- The Washington Times - Thursday, March 2, 2006

Dennis Haysbert’s President David Palmer got assassinated on this season’s “24” just in time to join the fight against terrorists on another front — specifically “The Unit,” the new CBS action drama that follows a special forces team aimed at neutralizing al Qaeda and other like-minded groups.

Written and co-executive produced by David Mamet, the series follows the men who globetrot for a living while their wives stay home with nary a clue as to where they are and when, or if, they’re coming back.

It’s the second part of the equation where this “Unit” finds its singular voice. We watch young Kim Brown (Audrey Marie Anderson) adjust to having a husband in the special ops field during Tuesday’s 9 p.m. premiere, while also being coddled — and sometimes scolded — by fellow wives who know the value of keeping their husbands’ secrets.

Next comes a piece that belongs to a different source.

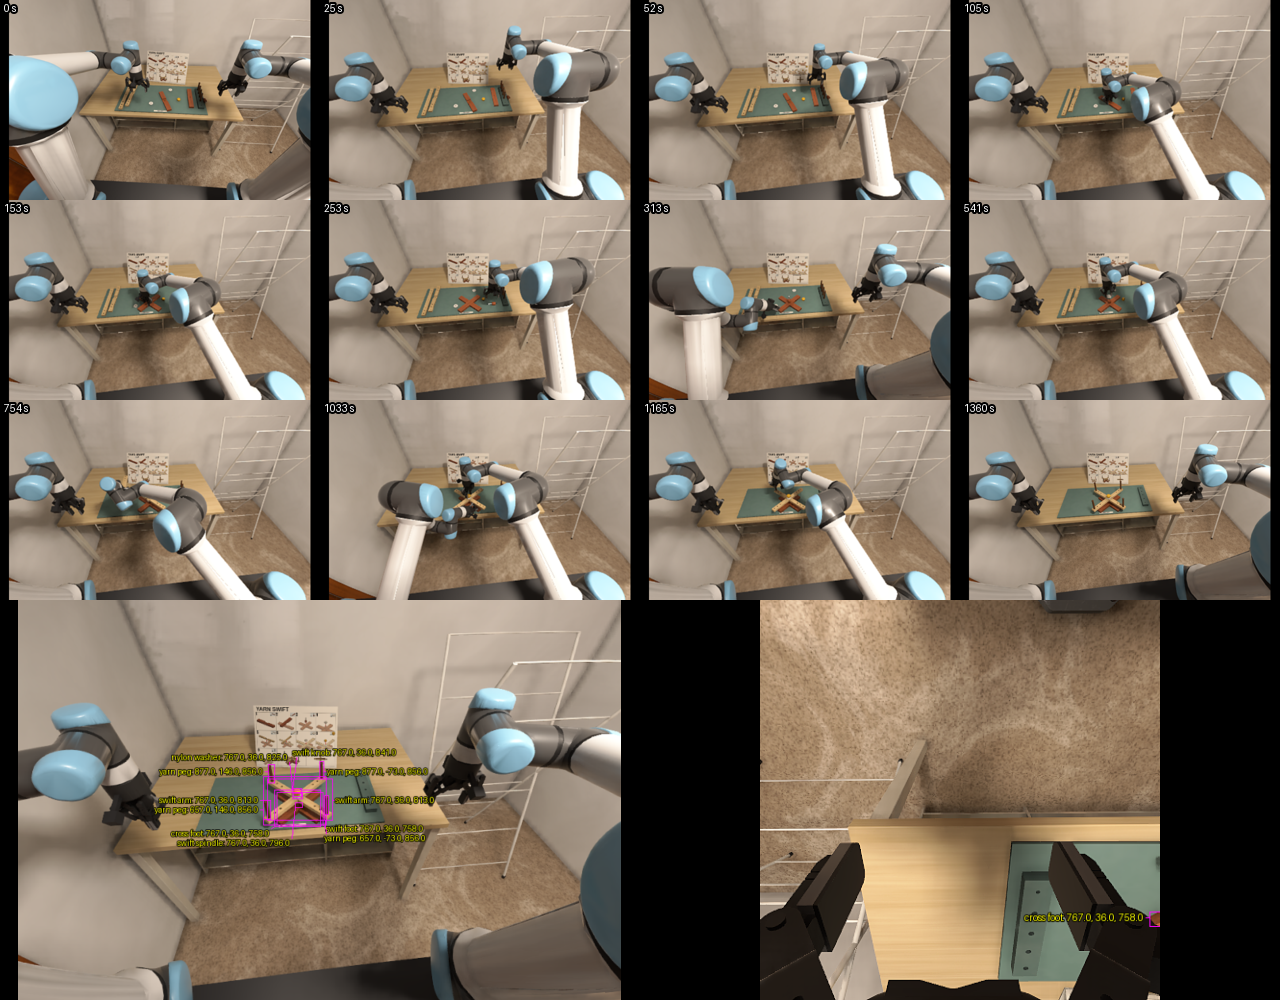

Kim’s husband, Bob (Scott Foley), has just entered the titular unit when news of a hijacking hits the media. Bob, along with veteran unit soldier Jonas Blane (Mr. Haysbert), is told to fly directly to the scene to assemble a strike force to defeat the terrorists.

Meanwhile, Kim meets with a pair of fellow unit wives who try to ease her into her new life. But she wants nothing to do with this welcome wagon. She’d rather live off-base, preferably near the local college, so she can have as normal a life as possible. She’s strong-willed, independent, and perhaps a bit full of herself.

But Jonas’ wife, Molly (Regina Taylor), tells her none of that is possible. It’s a lesson Kim is hard-pressed to accept, especially when she learns she’s expecting a second child. Within minutes, we see the camaraderie between the wives as well as the suffocating lives they lead by necessity.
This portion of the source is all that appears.